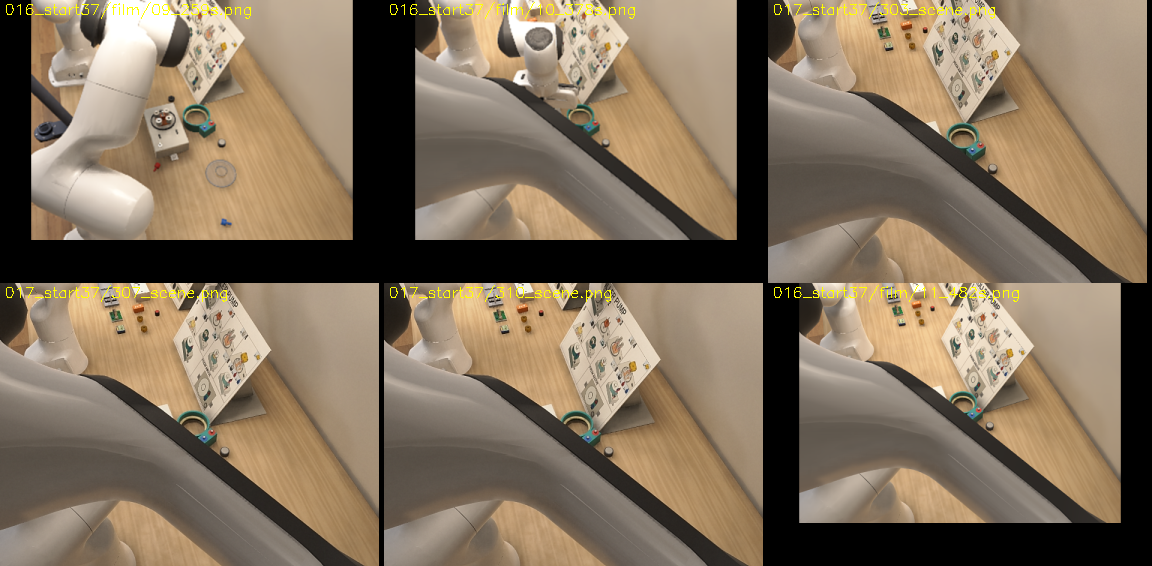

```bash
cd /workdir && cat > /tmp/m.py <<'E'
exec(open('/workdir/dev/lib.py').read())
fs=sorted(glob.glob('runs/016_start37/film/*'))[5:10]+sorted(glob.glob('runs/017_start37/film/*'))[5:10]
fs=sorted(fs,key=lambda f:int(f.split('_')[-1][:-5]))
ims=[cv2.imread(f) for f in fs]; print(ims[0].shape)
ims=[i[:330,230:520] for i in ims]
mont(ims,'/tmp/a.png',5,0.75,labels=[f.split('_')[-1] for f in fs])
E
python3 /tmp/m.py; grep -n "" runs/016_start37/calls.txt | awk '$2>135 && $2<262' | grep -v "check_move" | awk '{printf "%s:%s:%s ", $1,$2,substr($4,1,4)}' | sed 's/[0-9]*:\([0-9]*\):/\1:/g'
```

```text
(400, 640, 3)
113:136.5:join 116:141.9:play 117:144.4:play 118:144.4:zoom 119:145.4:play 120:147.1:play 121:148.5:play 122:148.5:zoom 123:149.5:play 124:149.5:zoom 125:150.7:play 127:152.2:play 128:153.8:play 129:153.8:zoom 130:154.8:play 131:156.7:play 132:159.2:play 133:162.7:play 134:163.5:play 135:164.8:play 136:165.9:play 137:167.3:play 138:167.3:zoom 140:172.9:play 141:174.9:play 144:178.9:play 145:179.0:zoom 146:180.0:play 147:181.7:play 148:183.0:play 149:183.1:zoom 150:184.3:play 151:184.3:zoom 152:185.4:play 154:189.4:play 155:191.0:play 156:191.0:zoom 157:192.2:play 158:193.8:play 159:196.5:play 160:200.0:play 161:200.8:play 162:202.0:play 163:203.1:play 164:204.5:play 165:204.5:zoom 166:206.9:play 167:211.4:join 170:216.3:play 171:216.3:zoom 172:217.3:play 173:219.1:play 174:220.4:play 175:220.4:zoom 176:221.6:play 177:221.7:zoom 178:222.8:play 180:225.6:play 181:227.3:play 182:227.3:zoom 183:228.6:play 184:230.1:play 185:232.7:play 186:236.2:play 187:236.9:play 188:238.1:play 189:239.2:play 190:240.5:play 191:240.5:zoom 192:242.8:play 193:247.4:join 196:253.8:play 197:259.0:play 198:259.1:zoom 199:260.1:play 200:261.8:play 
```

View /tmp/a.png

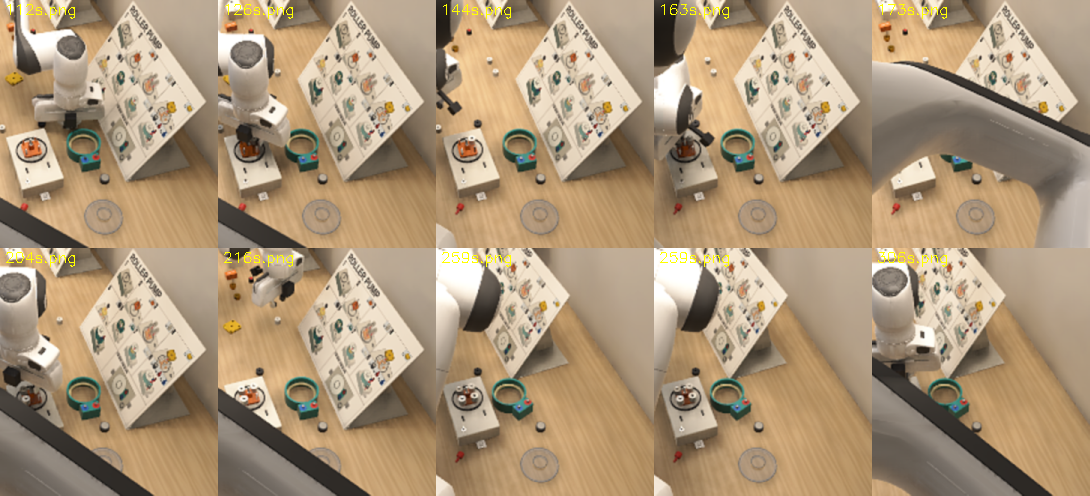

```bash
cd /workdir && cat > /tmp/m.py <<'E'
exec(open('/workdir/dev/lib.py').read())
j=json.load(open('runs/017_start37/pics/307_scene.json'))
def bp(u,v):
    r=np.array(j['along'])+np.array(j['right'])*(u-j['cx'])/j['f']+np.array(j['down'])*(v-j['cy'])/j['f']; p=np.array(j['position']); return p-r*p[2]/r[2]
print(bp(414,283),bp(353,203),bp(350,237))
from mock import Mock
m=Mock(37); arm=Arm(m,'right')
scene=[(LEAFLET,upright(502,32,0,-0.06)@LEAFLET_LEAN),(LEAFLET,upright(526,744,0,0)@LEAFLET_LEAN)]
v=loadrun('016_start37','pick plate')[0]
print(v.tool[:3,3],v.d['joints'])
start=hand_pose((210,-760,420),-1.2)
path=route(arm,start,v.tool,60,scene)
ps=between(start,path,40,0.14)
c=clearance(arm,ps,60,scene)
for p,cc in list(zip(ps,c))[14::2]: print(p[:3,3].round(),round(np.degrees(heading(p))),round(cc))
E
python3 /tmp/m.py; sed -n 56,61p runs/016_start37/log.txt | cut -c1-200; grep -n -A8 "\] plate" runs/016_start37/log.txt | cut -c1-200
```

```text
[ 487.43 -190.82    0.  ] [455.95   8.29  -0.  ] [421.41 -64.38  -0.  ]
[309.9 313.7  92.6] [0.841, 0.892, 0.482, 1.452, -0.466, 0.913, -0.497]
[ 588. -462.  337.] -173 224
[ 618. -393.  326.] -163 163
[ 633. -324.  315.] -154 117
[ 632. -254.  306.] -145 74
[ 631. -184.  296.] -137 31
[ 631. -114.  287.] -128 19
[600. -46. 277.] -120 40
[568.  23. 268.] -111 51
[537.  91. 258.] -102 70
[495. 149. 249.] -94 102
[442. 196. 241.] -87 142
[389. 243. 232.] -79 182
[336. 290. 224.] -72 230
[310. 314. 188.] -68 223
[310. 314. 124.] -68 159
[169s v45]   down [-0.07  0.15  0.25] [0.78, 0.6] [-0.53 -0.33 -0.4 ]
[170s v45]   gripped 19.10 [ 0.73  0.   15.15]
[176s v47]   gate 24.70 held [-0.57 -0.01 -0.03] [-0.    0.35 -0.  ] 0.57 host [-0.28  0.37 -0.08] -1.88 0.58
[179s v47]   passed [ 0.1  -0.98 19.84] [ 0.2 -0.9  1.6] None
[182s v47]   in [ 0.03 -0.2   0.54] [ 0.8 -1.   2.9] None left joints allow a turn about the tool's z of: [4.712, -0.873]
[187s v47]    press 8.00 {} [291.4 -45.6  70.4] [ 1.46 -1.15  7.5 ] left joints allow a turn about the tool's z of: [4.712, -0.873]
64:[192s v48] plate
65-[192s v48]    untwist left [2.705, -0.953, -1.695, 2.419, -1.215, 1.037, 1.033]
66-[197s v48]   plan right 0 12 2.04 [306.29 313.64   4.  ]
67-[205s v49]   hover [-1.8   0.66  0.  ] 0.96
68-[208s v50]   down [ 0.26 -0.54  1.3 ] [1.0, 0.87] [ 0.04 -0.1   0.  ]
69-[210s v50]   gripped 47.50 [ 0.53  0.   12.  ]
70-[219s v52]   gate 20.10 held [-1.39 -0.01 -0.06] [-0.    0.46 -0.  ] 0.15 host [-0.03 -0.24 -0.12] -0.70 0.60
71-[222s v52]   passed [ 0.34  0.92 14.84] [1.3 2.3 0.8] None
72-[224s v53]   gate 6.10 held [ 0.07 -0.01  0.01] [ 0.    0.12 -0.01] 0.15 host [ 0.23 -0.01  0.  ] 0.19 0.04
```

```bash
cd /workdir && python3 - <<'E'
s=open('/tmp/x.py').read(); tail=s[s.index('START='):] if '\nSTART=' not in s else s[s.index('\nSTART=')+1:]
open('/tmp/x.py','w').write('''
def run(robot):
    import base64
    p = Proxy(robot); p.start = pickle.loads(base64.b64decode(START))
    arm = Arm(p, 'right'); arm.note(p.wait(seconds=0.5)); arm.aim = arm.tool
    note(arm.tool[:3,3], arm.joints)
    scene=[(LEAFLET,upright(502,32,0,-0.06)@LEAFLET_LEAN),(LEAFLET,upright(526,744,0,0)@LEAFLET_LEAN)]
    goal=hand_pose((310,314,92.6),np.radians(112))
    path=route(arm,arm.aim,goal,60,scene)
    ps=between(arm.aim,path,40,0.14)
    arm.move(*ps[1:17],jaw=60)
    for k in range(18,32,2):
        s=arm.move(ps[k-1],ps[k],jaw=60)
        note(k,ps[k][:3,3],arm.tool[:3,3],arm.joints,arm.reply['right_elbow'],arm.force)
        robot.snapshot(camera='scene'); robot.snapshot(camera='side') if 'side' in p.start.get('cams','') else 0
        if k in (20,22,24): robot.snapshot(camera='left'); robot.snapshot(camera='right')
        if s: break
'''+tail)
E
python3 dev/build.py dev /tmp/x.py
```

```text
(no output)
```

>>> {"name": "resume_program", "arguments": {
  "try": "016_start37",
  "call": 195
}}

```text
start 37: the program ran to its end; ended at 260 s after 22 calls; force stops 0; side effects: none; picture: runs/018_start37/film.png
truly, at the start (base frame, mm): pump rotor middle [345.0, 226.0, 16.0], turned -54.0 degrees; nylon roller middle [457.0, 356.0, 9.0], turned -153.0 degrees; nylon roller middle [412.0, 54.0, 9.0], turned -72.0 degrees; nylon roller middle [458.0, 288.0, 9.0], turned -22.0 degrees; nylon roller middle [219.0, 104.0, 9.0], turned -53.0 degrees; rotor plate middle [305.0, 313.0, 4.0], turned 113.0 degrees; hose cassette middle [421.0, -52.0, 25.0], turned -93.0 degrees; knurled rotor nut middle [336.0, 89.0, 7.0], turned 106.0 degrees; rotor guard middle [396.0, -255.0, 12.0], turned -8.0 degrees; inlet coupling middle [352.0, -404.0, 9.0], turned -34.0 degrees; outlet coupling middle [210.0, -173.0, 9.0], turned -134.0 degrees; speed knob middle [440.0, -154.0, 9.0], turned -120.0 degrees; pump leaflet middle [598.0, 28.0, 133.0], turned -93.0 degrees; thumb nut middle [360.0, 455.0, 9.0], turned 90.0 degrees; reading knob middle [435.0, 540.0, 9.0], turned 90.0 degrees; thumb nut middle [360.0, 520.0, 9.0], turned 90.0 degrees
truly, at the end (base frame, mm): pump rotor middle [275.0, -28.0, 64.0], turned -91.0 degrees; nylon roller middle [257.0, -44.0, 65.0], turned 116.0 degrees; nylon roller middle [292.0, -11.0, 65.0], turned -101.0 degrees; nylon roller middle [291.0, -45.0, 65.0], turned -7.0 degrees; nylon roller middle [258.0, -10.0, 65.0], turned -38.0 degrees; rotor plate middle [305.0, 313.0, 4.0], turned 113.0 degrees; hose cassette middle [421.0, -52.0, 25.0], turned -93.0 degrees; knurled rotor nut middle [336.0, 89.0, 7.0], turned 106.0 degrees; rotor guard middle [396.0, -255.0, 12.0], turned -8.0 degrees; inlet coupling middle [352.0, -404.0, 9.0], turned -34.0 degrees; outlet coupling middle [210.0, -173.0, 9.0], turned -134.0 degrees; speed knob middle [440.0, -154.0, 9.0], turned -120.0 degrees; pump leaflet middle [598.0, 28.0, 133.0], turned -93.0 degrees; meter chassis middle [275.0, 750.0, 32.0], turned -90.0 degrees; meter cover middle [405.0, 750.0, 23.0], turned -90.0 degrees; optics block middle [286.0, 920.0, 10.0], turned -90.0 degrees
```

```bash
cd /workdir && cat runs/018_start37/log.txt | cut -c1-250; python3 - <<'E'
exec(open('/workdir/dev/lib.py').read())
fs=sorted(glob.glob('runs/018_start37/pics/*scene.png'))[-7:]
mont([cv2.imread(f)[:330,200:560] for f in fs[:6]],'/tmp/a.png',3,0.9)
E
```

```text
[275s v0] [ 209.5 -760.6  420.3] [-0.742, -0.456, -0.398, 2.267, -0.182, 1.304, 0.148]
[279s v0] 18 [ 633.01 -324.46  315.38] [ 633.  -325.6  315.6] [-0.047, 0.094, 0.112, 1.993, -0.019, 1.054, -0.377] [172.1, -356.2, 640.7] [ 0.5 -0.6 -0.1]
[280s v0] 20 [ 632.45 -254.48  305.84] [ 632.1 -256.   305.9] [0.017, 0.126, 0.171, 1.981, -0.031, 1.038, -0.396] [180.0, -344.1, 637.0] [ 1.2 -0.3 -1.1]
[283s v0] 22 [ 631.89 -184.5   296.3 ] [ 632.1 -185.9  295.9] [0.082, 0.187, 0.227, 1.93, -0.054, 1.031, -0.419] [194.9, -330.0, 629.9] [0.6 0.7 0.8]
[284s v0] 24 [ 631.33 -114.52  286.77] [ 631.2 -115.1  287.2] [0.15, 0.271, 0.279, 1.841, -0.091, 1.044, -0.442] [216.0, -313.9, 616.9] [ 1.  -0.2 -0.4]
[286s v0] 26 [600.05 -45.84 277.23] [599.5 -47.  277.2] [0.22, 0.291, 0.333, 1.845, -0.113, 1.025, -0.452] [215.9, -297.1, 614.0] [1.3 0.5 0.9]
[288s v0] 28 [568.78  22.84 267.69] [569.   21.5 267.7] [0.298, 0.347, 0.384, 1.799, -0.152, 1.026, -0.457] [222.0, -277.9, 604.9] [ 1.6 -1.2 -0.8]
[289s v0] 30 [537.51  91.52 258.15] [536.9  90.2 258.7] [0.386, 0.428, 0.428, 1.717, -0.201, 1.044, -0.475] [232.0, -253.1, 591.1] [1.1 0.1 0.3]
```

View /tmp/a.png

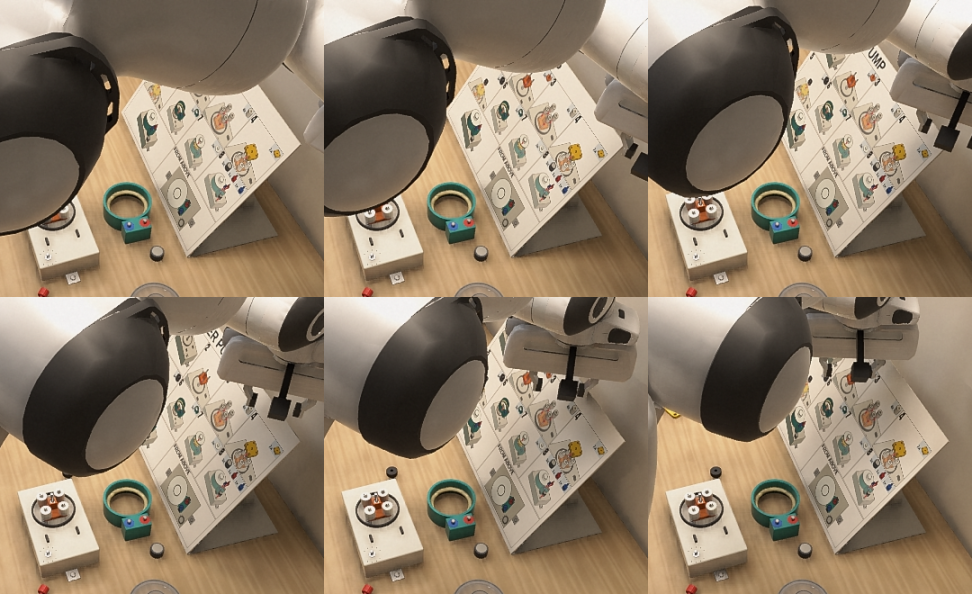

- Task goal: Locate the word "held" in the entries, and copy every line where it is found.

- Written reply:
[176s v47]   gate 24.70 held [-0.57 -0.01 -0.03] [-0.    0.35 -0.  ] 0.57 host [-0.28  0.37 -0.08] -1.88 0.58
70-[219s v52]   gate 20.10 held [-1.39 -0.01 -0.06] [-0.    0.46 -0.  ] 0.15 host [-0.03 -0.24 -0.12] -0.70 0.60
72-[224s v53]   gate 6.10 held [ 0.07 -0.01  0.01] [ 0.    0.12 -0.01] 0.15 host [ 0.23 -0.01  0.  ] 0.19 0.04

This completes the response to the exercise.